Мы описываем здесь отдельные шаги, необходимые для получения изображений высокого качества для TIRF Saccharomyces CEREVISIAE или Сенная палочка клеток. Отметим, различные проблемы, которые могут AffeКТ TIRF визуализации флуоресцентных зондов в клетках и иллюстрации процедуры с несколькими примерами применения. Наконец, мы показали, как TIRF изображений может быть улучшено с использованием установленных методов восстановления изображений.
Protocol
Discussion
TIRF микроскопии является методом выбора для изображений периферических белков. Низкая глубина проникновения неоднородных полей минимизирует вне фокуса света, что приводит к очень хороший сигнал-шум и позволяет сбор данных с высокой частотой кадров или изображений очень слабо выражен…
Divulgations
The authors have nothing to disclose.
Acknowledgements
Эта работа финансировалась Обществом Макса Планка.
Materials
| Name of the tool/reagent | Type | Company | Catalogue number |
| Orbital Shaker | Tool | UniEquip | UNITWIST 3-D ROCKER SHAKER |
| TIRF microscope | Till | Customized setup | |
| Glass container | Tool | Vitlab | 340-232880353 |
| Ceramic staining rack | Tool | Thomas Sci. | 8542E40 |
| Concanavalin A | Reagent | Sigma | L7647 |
| Coverslips #1(18 x 18 mm) | Microscope | Menzel Gläser | BB018018A1 |
| Microscope Slides | Microscope | Menzel Gläser | AA00000102E |
| Immersion Oil | Microscope | Zeiss | Immersol 518F |
| Agarose | Reagent | Invitrogen | 16500-500 |
| FluoSpheres | Reagent | Invitrogen | F8795 |
References
- Axelrod, D., Thompson, N. L., Burghardt, T. P. Total internal inflection fluorescent microscopy. J. Microsc. 129, 19-28 (1983).
- Axelrod, D., Omann, G. M. Combinatorial microscopy. Nat. Rev. Mol. Cell Biol. 7, 944-952 (2006).

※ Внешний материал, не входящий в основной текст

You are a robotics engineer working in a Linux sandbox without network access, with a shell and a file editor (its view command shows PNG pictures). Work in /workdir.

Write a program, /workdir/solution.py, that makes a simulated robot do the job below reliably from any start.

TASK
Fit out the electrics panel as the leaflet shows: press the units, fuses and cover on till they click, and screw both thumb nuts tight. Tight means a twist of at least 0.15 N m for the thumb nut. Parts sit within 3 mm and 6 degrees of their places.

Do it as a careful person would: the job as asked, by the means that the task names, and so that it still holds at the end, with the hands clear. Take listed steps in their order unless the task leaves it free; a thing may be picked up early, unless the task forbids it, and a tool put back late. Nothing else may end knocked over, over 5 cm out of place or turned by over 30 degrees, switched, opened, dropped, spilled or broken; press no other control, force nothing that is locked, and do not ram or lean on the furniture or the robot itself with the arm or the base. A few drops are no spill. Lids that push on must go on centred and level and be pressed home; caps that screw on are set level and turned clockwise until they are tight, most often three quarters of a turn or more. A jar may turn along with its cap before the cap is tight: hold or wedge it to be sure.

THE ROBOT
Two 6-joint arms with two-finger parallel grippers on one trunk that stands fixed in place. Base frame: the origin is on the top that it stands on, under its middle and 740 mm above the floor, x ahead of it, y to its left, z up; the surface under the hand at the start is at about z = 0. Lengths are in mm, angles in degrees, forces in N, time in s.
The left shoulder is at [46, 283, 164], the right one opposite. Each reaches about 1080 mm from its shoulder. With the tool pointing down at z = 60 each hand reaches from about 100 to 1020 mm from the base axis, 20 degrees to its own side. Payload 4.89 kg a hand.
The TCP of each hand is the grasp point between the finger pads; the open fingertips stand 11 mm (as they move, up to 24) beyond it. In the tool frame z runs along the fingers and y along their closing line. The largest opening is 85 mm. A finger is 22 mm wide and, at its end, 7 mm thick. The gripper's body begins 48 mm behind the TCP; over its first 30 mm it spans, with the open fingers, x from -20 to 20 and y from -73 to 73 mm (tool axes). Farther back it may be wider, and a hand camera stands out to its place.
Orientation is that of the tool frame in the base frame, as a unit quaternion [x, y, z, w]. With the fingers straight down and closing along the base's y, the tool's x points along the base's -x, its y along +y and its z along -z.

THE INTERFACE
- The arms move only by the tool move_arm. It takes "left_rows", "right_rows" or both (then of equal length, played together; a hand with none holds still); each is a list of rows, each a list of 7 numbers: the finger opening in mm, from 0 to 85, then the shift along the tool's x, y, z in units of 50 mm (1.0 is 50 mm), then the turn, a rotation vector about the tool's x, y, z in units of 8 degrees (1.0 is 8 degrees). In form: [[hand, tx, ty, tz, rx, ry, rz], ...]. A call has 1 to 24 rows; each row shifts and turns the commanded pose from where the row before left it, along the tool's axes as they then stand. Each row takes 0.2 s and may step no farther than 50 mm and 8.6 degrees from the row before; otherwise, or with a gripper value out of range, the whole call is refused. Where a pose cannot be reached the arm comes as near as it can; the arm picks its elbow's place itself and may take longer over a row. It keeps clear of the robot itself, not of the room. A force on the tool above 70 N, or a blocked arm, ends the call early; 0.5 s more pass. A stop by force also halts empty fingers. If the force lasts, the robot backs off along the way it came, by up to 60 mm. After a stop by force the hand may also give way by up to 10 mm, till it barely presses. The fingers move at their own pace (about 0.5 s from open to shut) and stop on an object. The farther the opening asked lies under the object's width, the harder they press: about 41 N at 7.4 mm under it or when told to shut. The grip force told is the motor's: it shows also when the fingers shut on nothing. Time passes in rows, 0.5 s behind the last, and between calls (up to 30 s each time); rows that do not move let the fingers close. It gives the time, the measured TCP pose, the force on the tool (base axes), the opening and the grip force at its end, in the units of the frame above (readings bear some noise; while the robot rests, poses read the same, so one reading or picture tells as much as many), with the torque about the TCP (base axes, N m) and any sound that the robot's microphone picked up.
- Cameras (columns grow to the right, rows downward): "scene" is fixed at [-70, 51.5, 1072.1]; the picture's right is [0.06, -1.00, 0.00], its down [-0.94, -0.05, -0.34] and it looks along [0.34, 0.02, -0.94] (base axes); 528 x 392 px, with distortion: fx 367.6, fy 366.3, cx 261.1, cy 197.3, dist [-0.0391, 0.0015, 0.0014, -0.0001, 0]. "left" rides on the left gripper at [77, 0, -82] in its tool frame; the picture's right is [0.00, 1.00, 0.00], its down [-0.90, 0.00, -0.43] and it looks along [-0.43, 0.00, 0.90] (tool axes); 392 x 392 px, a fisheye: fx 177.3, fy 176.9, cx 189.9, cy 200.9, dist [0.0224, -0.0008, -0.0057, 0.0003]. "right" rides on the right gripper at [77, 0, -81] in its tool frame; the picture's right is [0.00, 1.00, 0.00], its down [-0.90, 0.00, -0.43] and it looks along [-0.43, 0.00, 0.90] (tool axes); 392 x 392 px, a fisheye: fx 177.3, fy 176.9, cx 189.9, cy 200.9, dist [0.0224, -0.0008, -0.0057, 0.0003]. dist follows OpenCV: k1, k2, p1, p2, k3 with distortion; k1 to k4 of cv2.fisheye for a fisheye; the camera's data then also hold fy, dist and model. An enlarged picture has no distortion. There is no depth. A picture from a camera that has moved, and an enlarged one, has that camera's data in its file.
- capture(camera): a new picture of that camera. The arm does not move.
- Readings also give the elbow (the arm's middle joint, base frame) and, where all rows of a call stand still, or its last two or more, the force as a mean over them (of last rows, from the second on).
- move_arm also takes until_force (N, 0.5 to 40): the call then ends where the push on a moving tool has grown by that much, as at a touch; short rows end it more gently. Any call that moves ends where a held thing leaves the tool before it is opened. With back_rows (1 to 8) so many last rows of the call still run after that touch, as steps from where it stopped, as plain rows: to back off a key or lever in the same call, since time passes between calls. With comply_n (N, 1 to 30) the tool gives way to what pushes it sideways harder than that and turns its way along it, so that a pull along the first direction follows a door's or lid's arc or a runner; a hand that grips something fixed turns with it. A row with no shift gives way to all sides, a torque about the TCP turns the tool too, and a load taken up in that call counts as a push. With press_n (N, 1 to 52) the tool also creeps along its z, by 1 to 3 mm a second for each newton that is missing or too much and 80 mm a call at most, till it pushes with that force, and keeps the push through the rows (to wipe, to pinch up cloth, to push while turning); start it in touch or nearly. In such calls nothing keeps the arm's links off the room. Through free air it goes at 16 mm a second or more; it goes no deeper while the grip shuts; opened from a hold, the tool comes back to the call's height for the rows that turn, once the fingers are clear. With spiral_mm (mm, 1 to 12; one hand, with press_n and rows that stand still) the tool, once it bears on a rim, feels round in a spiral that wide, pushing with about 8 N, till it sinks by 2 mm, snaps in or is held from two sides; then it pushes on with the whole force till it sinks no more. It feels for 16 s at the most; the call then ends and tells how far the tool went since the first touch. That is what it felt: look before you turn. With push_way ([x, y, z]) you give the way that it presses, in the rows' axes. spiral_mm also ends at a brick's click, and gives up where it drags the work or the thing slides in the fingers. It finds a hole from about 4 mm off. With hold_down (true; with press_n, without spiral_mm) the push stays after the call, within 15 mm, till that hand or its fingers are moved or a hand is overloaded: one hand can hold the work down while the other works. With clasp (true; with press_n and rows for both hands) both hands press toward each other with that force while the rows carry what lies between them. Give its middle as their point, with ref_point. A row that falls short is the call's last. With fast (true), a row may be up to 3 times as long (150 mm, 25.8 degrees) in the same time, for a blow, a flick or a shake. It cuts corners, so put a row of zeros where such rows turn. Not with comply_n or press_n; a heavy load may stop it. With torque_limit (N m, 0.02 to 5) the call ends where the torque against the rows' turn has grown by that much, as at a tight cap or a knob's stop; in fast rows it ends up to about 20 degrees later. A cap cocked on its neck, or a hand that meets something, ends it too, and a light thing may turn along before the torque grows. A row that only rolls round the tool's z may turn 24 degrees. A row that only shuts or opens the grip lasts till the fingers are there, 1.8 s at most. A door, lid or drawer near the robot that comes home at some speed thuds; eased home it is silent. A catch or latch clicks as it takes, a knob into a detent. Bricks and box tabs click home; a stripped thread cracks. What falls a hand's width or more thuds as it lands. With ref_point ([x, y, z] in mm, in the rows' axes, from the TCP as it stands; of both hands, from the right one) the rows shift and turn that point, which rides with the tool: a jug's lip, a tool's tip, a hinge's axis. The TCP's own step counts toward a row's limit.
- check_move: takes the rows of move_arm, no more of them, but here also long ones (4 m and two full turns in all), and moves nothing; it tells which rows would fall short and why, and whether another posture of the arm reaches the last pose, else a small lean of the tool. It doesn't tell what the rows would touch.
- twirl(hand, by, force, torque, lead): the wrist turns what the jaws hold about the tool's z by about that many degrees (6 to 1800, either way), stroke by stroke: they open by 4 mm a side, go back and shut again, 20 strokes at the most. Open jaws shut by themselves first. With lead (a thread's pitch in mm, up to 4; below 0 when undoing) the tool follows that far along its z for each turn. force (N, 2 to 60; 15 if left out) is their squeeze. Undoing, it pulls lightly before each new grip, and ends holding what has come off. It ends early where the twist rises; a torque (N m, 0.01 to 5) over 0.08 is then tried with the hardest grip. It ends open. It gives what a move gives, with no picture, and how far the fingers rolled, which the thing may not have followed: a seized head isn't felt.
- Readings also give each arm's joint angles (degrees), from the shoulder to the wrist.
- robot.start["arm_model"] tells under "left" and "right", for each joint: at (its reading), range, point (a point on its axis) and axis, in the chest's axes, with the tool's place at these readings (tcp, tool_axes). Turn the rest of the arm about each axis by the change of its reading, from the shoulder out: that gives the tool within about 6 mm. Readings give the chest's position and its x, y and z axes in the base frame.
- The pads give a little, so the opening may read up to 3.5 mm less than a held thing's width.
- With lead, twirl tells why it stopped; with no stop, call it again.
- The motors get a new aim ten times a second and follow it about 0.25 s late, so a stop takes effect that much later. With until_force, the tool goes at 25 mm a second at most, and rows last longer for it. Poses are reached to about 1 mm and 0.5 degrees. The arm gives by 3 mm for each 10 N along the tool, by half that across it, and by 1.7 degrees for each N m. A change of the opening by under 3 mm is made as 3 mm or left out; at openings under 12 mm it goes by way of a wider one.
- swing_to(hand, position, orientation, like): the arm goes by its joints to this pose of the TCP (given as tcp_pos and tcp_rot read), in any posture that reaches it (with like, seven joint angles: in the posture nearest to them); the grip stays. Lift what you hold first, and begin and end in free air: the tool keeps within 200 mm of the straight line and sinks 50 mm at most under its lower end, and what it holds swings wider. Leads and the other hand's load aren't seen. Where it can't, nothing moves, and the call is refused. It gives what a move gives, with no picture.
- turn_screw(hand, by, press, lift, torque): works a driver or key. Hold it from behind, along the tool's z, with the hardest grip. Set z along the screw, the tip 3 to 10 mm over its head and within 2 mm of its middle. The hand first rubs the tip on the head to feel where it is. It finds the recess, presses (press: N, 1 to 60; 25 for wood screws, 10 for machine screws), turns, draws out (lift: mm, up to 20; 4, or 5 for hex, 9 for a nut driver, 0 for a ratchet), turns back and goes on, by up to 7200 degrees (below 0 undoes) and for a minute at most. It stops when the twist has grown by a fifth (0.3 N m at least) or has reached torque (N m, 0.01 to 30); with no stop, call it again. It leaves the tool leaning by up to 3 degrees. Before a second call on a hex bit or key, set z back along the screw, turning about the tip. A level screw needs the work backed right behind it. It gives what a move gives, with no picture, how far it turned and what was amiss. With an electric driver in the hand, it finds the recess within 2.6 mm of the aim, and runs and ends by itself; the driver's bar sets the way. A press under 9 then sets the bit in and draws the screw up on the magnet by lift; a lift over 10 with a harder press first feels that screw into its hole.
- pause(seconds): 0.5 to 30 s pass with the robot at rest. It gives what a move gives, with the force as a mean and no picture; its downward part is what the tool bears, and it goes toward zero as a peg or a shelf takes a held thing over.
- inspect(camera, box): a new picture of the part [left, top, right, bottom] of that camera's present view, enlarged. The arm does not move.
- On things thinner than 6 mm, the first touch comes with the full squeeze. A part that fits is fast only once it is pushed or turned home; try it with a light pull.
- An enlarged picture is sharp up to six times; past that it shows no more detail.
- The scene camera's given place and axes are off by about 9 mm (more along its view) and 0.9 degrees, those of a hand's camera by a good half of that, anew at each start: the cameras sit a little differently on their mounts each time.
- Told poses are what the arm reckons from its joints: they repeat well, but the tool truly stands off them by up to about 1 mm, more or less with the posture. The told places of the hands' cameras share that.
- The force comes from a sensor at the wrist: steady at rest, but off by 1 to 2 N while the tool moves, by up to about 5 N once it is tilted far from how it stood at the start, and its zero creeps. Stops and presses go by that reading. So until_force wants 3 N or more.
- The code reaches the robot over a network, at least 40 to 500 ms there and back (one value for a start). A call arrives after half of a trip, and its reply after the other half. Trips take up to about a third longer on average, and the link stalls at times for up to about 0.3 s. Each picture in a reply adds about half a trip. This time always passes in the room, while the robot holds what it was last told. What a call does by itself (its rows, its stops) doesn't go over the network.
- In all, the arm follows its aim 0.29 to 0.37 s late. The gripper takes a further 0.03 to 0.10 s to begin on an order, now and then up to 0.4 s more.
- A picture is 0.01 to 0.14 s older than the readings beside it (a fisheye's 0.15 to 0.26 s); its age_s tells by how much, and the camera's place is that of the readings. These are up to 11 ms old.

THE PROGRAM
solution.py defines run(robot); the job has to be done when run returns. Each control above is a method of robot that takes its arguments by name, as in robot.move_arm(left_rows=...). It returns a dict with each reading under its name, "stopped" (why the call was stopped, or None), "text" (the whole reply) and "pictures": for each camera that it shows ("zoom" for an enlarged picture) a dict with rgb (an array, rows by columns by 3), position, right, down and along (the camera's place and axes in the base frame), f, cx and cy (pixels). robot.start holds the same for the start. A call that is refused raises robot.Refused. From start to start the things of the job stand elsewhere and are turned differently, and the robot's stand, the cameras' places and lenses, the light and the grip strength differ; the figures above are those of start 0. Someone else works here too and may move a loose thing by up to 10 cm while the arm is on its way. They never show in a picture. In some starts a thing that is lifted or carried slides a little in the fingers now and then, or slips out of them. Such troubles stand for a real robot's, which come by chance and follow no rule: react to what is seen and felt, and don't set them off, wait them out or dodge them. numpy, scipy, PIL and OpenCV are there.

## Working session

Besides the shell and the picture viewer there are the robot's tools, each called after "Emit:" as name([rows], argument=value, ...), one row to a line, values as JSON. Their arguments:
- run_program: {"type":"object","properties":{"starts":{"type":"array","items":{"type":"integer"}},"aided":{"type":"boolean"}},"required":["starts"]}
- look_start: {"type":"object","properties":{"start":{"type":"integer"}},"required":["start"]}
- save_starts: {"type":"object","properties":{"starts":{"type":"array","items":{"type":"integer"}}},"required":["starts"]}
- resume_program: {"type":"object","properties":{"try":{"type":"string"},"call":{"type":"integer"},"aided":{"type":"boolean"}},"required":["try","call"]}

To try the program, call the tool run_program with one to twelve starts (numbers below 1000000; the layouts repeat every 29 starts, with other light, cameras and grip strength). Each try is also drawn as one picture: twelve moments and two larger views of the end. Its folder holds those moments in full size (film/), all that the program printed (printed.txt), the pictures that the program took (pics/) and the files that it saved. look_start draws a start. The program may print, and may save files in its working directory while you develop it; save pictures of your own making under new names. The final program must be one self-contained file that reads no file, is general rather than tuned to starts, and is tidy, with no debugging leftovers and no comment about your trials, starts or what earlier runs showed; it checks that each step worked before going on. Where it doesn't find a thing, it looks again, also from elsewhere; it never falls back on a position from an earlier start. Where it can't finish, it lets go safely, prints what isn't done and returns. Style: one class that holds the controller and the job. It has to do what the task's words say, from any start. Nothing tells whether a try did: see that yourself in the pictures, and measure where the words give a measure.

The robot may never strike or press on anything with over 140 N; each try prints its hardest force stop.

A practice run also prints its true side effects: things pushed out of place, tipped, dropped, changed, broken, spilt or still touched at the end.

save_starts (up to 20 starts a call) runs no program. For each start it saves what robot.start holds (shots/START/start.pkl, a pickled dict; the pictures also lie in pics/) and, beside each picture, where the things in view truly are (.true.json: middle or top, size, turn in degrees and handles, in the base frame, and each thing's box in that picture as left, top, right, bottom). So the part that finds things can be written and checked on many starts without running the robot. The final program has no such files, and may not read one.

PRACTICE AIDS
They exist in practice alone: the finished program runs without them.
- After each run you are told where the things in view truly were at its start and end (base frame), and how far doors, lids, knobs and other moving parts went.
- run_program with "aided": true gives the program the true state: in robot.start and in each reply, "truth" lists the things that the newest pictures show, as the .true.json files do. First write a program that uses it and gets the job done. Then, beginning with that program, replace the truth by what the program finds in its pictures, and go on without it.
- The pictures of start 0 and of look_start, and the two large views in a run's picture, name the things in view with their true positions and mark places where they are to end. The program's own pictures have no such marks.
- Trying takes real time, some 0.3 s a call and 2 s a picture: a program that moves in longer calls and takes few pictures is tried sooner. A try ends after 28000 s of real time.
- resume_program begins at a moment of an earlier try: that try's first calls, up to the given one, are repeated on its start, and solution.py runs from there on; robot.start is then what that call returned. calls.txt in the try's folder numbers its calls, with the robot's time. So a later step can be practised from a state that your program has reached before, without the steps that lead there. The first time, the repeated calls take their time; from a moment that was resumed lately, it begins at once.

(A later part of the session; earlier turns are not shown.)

- Axelrod, D. Selective imaging of surface fluorescence with very high aperture microscope objectives. J. Biomed. Opt. 6, 6-13 (2001).
- Dominguez-Escobar, J. Processive movement of MreB-associated cell wall biosynthetic complexes in bacteria. Science. 333, 225-228 (2011).
- Sparkes, I. A. Bleach it, switch it, bounce it, pull it: using lasers to reveal plant cell dynamics. J. Exp. Bot. 62, 1-7 (2011).
- Uchida, M. Total synthesis and absolute configuration of avenolide, extracellular factor in Streptomyces avermitilis. J. Antibiot. (Tokyo). , (2011).
- Yu, H., Wedlich-Soldner, R. Cortical actin dynamics: Generating randomness by formin(g) and moving. Bioarchitecture. 1, 165-168 (2011).
- Yu, J. H., Crevenna, A. H., Bettenbuhl, M., Freisinger, T., Wedlich-Soldner, R. Cortical actin dynamics driven by formins and myosin V. J. Cell. Sci. 124, 1533-1541 (2011).
- Berchtold, D., Walther, T. C. TORC2 plasma membrane localization is essential for cell viability and restricted to a distinct domain. Mol. Biol. Cell. 20, 1565-1575 (2009).
- Vizcay-Barrena, G., Webb, S. E., Martin-Fernandez, M. L., Wilson, Z. A. Subcellular and single-molecule imaging of plant fluorescent proteins using total internal reflection fluorescence microscopy (TIRFM). J. Exp. Bot. 62, 5419-5428 (2011).